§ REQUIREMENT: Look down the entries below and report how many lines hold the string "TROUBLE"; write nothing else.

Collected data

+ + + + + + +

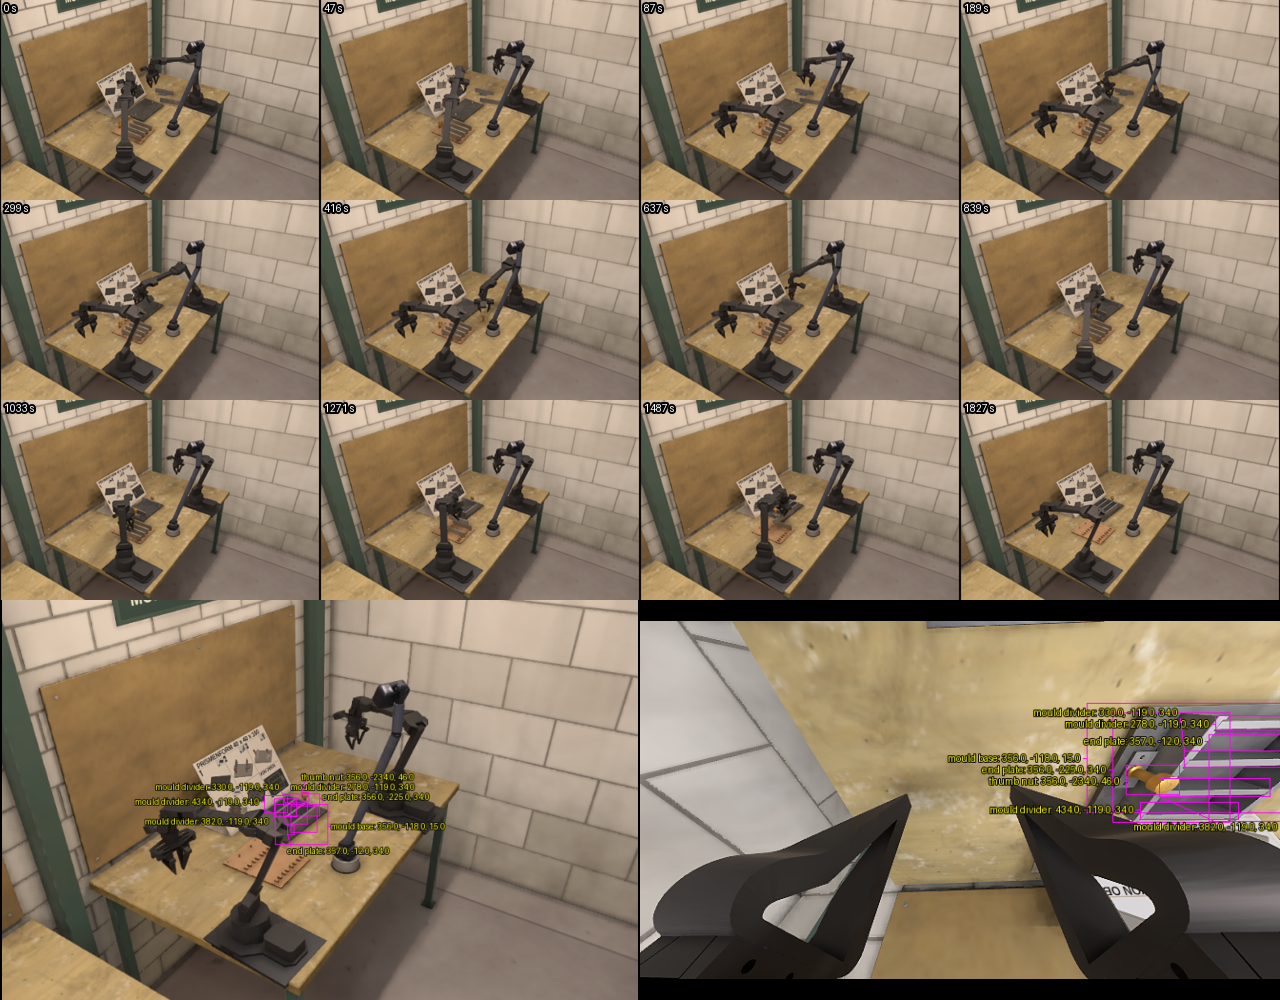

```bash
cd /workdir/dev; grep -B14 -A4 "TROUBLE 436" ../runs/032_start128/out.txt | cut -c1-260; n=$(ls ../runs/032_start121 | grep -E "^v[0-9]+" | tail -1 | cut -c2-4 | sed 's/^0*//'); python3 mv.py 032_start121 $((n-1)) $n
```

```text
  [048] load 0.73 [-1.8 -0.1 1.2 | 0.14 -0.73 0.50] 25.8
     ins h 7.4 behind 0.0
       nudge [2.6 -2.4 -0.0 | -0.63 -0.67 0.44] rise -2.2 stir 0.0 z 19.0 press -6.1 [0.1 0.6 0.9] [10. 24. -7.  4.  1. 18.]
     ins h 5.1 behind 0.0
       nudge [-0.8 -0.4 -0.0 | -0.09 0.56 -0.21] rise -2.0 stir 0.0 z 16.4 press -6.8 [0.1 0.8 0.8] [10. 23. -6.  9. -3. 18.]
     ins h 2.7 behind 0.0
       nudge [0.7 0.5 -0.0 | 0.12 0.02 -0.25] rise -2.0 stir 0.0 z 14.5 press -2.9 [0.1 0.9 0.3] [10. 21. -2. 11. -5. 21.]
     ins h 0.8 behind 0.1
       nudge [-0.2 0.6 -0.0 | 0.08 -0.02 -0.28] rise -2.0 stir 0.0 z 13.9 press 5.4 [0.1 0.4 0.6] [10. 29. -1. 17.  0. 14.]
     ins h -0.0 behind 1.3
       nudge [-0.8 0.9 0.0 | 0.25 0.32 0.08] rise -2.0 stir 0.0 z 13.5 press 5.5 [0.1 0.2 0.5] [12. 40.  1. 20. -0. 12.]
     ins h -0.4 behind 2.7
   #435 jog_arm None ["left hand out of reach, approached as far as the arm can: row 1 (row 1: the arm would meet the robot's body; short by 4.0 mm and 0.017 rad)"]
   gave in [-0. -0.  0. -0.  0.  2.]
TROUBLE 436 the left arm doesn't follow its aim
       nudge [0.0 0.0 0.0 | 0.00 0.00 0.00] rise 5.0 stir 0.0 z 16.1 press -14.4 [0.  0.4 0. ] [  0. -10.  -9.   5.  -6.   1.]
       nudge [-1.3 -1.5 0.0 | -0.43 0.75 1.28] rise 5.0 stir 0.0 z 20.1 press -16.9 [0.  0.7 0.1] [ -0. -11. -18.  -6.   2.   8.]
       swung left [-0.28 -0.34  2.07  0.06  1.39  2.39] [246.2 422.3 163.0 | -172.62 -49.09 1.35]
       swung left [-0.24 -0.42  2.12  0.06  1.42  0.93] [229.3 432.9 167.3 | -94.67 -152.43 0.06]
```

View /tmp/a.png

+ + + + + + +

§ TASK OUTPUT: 2